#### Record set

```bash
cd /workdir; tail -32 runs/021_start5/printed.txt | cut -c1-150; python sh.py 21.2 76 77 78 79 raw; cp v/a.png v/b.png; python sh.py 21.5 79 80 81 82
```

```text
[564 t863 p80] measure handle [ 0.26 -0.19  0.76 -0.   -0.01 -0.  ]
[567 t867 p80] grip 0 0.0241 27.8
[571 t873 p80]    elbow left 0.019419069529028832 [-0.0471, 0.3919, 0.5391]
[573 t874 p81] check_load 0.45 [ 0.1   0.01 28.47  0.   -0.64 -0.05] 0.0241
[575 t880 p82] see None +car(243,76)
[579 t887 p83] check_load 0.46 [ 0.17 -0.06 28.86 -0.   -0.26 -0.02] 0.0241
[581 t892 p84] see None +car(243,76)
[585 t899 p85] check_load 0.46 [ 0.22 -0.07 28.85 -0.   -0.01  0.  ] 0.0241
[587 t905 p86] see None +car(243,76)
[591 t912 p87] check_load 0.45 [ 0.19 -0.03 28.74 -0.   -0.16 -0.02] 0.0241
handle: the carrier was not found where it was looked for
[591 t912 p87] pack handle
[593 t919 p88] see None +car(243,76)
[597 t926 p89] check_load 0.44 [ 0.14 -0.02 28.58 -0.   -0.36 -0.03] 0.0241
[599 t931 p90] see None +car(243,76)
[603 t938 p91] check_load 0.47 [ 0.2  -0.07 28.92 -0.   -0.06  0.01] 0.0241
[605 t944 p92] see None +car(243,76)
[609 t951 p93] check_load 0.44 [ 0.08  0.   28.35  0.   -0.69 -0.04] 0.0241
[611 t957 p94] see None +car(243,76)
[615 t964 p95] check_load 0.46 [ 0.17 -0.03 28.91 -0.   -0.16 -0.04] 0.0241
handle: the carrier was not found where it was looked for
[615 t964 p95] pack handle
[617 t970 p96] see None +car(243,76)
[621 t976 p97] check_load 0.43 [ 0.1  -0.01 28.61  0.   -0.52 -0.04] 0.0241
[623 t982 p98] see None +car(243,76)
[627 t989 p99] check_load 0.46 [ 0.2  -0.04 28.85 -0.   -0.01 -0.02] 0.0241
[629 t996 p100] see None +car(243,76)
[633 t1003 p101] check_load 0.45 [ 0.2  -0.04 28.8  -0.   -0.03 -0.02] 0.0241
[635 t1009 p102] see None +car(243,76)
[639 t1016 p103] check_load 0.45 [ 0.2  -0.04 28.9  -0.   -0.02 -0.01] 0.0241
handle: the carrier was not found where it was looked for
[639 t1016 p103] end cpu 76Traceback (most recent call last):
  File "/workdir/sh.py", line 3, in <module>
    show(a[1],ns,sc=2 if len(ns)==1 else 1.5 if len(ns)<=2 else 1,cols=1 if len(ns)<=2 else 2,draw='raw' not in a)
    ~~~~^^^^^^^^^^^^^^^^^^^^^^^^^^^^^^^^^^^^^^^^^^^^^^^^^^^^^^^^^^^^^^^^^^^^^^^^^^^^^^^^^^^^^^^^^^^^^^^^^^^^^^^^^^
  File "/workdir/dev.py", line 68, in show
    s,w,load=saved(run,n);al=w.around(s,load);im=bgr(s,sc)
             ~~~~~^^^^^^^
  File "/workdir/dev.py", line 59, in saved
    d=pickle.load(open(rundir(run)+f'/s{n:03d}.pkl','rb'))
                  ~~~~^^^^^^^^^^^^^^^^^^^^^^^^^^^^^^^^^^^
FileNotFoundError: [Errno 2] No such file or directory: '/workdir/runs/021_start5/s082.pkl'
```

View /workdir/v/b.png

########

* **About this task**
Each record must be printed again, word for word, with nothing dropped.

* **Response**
```bash
cd /workdir; tail -32 runs/021_start5/printed.txt | cut -c1-150; python sh.py 21.2 76 77 78 79 raw; cp v/a.png v/b.png; python sh.py 21.5 79 80 81 82
```

```text
[564 t863 p80] measure handle [ 0.26 -0.19  0.76 -0.   -0.01 -0.  ]
[567 t867 p80] grip 0 0.0241 27.8
[571 t873 p80]    elbow left 0.019419069529028832 [-0.0471, 0.3919, 0.5391]
[573 t874 p81] check_load 0.45 [ 0.1   0.01 28.47  0.   -0.64 -0.05] 0.0241
[575 t880 p82] see None +car(243,76)
[579 t887 p83] check_load 0.46 [ 0.17 -0.06 28.86 -0.   -0.26 -0.02] 0.0241
[581 t892 p84] see None +car(243,76)
[585 t899 p85] check_load 0.46 [ 0.22 -0.07 28.85 -0.   -0.01  0.  ] 0.0241
[587 t905 p86] see None +car(243,76)
[591 t912 p87] check_load 0.45 [ 0.19 -0.03 28.74 -0.   -0.16 -0.02] 0.0241
handle: the carrier was not found where it was looked for
[591 t912 p87] pack handle
[593 t919 p88] see None +car(243,76)
[597 t926 p89] check_load 0.44 [ 0.14 -0.02 28.58 -0.   -0.36 -0.03] 0.0241
[599 t931 p90] see None +car(243,76)
[603 t938 p91] check_load 0.47 [ 0.2  -0.07 28.92 -0.   -0.06  0.01] 0.0241
[605 t944 p92] see None +car(243,76)
[609 t951 p93] check_load 0.44 [ 0.08  0.   28.35  0.   -0.69 -0.04] 0.0241
[611 t957 p94] see None +car(243,76)
[615 t964 p95] check_load 0.46 [ 0.17 -0.03 28.91 -0.   -0.16 -0.04] 0.0241
handle: the carrier was not found where it was looked for
[615 t964 p95] pack handle
[617 t970 p96] see None +car(243,76)
[621 t976 p97] check_load 0.43 [ 0.1  -0.01 28.61  0.   -0.52 -0.04] 0.0241
[623 t982 p98] see None +car(243,76)
[627 t989 p99] check_load 0.46 [ 0.2  -0.04 28.85 -0.   -0.01 -0.02] 0.0241
[629 t996 p100] see None +car(243,76)
[633 t1003 p101] check_load 0.45 [ 0.2  -0.04 28.8  -0.   -0.03 -0.02] 0.0241
[635 t1009 p102] see None +car(243,76)
[639 t1016 p103] check_load 0.45 [ 0.2  -0.04 28.9  -0.   -0.02 -0.01] 0.0241
handle: the carrier was not found where it was looked for
[639 t1016 p103] end cpu 76Traceback (most recent call last):
  File "/workdir/sh.py", line 3, in <module>
    show(a[1],ns,sc=2 if len(ns)==1 else 1.5 if len(ns)<=2 else 1,cols=1 if len(ns)<=2 else 2,draw='raw' not in a)
    ~~~~^^^^^^^^^^^^^^^^^^^^^^^^^^^^^^^^^^^^^^^^^^^^^^^^^^^^^^^^^^^^^^^^^^^^^^^^^^^^^^^^^^^^^^^^^^^^^^^^^^^^^^^^^^
  File "/workdir/dev.py", line 68, in show
    s,w,load=saved(run,n);al=w.around(s,load);im=bgr(s,sc)
             ~~~~~^^^^^^^
  File "/workdir/dev.py", line 59, in saved
    d=pickle.load(open(rundir(run)+f'/s{n:03d}.pkl','rb'))
                  ~~~~^^^^^^^^^^^^^^^^^^^^^^^^^^^^^^^^^^^
FileNotFoundError: [Errno 2] No such file or directory: '/workdir/runs/021_start5/s082.pkl'
```

View /workdir/v/b.png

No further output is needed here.